Composer and recording artist

Michael Hoppé is an English musician, composer, and record producer. In the early 1980s, he was head of A&R for PolyGram Records and signed new-age artists including Vangelis, Jean Michel Jarre, and Kitaro as well as resigning ABBA and the Who.

==Biography==
Hoppé lives in San Miguel de Allende, Mexico. He is the grandson of Emil Otto Hoppé, and many of his albums feature Emil's photography.

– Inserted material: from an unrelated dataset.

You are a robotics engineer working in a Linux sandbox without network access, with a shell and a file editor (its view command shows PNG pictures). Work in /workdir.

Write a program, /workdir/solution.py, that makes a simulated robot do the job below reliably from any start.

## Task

Michael Hoppé was a senior executive at PolyGram. In 1984, Hoppé left PolyGram to focus on composing, published by his company Chordially Yours Music, and working as a music consultant for InterConnection Resources in Los Angeles. His discography contains more than 30 new age and classical albums. Hoppe says his music is best described as heart music and is often used for healing and meditation. In 2003, his album Solace was nominated for a Grammy Award for Best New Age Album. The Yearning was named "CD of the Year" by CD Review. His music has been featured in film and television such as The Sopranos, The Oprah Winfrey Show, Misunderstood starring Gene Hackman, Michael Moore's Sicko, and the multi award-winning short film Nous Deux Encore, featured on his album Tapestry. Hoppe's next release Grace (2013) featured work by his daughter, the photographer Rebecca Hoppe. She also designed the cover for Serenity (2014), a collection of improvisations for viola, performed by Harold Moses, and keyboards. Nightingale (2015) features the Italian folk singer Giuditta Scorcelletti and her husband producer/guitarist Alessandro Boingi, with lyrics by David George. AMISTAD (2018) featured performances by musician friends he met mostly in his new home in Mexico. They are Pedro Cartas (violin), Joe Powers (harmonica), Dan Nicholas (guitar), Billy White (guitar)and David Mendoza-Diaz (violin), and Alfredo Muro (guitar)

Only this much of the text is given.